Although inflation affects the general price level, the price of some commodities changes more than others. Wages, for instance, rise less under inflation than do the prices of other commodities. As wages form part of the prices of commodities entering the market, a rise in wages due to inflation can be compensated for in this price. The prices of commodities are set after the labor costs incorporated in them have been settled or paid. A rise in the cost of labor, therefore, cannot prevent a still faster rise in the prices of commodities; so that, relative to the commodities it produces, the cost of labor power would have been reduced.

In this way, general inflation can raise particular prices at the expense of others. But the increase or decrease of money influences economic activity only by creating changes in the distribution of income. Because wages are more sluggish in their movements than commodity prices, inflation leads to higher profits and therewith, to a more rapid turnover of goods and a higher rate of capital formation. Insofar as this keeps up the level of employment, inflation appears preferable even to the workers, for deflation may mean large-scale unemployment. Inflation does not suit all capitalists, nor does it suit those social layers who live on fixed incomes and thus suffer when prices increase. There are, then, social groups interested in inflation and others opposed to it, and these groups wage political struggles for either one or the other monetary policy.

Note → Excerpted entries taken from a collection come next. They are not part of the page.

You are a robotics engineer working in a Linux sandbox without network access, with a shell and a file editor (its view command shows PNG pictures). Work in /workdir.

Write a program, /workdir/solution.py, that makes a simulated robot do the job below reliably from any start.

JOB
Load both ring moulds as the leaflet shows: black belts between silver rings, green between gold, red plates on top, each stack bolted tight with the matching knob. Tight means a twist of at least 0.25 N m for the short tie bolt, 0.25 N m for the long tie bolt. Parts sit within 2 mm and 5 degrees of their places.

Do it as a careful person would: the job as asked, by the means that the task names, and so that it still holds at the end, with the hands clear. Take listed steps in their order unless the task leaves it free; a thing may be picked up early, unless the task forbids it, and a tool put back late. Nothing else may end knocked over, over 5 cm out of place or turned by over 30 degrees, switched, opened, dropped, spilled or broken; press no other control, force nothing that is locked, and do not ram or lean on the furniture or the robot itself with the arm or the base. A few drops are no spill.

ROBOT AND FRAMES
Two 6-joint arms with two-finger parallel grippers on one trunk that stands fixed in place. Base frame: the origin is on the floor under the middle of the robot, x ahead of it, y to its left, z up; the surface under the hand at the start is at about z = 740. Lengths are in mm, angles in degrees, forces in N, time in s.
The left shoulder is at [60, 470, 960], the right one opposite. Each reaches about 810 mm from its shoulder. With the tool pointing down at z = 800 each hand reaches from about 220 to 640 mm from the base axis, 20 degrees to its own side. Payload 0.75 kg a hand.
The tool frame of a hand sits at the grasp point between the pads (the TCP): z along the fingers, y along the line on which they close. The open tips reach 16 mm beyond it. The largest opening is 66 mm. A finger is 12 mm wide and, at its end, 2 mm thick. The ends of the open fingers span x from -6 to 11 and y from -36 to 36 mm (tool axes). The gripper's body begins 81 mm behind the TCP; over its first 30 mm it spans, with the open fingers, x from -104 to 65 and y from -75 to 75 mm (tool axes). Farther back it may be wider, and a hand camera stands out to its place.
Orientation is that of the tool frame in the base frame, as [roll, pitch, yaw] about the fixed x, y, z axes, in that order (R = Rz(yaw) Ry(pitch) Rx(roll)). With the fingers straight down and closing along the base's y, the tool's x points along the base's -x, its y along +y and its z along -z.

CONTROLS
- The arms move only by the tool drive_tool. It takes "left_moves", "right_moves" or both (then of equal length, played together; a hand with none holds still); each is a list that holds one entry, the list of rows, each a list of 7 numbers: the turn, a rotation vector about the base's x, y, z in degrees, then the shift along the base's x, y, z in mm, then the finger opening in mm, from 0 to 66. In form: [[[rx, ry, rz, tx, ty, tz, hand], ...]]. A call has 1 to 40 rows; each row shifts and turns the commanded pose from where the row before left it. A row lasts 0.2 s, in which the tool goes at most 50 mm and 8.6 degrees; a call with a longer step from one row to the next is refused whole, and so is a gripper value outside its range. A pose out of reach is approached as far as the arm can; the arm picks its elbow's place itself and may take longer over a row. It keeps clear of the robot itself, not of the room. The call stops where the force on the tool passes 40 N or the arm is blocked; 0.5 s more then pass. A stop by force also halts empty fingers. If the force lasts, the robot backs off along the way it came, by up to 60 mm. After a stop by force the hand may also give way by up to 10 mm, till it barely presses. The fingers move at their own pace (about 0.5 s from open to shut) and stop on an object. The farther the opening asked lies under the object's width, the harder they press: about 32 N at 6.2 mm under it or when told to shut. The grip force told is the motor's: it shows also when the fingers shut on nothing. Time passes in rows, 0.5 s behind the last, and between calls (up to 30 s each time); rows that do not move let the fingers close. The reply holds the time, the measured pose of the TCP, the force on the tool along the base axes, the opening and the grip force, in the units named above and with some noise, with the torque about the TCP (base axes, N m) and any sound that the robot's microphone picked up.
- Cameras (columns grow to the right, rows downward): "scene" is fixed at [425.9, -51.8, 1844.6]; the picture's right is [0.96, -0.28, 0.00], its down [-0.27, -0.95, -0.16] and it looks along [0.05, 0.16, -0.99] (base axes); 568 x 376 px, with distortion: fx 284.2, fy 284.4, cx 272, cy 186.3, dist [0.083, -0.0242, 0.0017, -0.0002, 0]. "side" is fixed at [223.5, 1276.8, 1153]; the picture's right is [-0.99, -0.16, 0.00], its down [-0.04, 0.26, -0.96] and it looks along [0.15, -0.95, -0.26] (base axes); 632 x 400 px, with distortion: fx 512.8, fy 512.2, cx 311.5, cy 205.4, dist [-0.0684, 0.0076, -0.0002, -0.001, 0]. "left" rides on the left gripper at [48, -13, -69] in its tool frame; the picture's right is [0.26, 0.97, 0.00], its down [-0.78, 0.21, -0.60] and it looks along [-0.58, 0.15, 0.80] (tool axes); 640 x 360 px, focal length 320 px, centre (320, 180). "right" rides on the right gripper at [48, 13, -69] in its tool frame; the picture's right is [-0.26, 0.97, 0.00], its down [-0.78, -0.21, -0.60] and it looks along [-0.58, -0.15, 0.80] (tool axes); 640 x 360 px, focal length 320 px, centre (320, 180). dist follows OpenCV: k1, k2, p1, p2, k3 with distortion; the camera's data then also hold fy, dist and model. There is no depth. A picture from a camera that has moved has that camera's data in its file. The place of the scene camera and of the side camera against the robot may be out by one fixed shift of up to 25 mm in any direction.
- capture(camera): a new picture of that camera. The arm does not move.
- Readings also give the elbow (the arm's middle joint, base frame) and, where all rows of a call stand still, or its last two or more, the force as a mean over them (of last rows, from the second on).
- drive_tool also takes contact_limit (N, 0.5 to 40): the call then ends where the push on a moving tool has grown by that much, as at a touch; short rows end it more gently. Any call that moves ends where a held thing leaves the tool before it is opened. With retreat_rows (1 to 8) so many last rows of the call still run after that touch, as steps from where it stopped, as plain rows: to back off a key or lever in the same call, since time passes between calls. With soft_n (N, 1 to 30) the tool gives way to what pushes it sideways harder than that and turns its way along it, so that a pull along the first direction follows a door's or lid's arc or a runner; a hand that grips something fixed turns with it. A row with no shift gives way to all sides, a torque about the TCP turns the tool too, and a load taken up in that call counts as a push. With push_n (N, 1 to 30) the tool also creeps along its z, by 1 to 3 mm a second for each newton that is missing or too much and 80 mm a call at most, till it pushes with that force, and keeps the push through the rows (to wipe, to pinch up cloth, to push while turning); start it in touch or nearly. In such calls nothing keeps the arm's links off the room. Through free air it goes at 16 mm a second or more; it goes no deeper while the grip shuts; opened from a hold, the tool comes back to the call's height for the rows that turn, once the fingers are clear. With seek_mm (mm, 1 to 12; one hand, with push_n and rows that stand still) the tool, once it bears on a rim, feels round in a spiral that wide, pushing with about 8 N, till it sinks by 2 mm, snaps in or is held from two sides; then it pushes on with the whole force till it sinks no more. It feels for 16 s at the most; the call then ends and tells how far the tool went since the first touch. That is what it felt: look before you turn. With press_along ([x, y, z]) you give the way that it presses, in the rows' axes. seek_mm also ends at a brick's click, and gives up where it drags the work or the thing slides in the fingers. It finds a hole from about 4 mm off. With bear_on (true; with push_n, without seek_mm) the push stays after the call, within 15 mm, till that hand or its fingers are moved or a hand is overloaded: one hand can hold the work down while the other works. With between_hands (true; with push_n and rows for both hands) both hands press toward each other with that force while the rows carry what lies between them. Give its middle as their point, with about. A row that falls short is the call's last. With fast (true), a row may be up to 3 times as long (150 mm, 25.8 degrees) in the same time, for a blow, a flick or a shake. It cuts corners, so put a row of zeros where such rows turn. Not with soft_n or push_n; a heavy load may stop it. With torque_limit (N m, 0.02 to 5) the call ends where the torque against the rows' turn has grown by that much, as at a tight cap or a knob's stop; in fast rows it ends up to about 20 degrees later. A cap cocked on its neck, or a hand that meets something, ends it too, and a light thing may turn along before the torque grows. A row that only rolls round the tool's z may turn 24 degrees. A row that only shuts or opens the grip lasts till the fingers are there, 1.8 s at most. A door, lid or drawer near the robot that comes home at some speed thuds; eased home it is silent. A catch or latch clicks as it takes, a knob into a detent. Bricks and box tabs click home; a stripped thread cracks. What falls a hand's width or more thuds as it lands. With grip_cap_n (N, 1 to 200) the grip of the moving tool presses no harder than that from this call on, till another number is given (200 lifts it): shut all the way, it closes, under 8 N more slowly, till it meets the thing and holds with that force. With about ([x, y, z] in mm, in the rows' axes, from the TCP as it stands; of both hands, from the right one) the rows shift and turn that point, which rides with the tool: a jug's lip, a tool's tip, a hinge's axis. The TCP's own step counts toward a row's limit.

Inflation is usually defined as a condition in which the money income rises faster than the real income, i.e., where there is too much money relative to the available goods. Under conditions of full employment, it is said, inflation occurs when expenditures for goods and services grow faster than potential output. On this assumption, inflation can be stopped either deliberately or automatically – deliberately, by the conscious contraction of the money supply on the part of the monetary authorities, and automatically, because according to bourgeois theory the increasing demand for money raises the rate of interest, which in turn decelerates the expansion process.

It is quite clear that prices will rise with a shortage of commodities and fall when there is a glut on the market, whatever the money supply may be. With given incomes, this merely means that people will be able to buy less at some times and more at other times. What some lose thereby others will gain. The social demand can be smaller than the social supply, but, except as a mere desire, it cannot be larger, for what is not there can be neither bought nor sold. An injection of money under conditions of a limited supply cannot increase the actual demand; it merely increases the prices of the available commodities. The supply can be increased only through additional production; and this depends not on the quantity of money but on the profitability of capital.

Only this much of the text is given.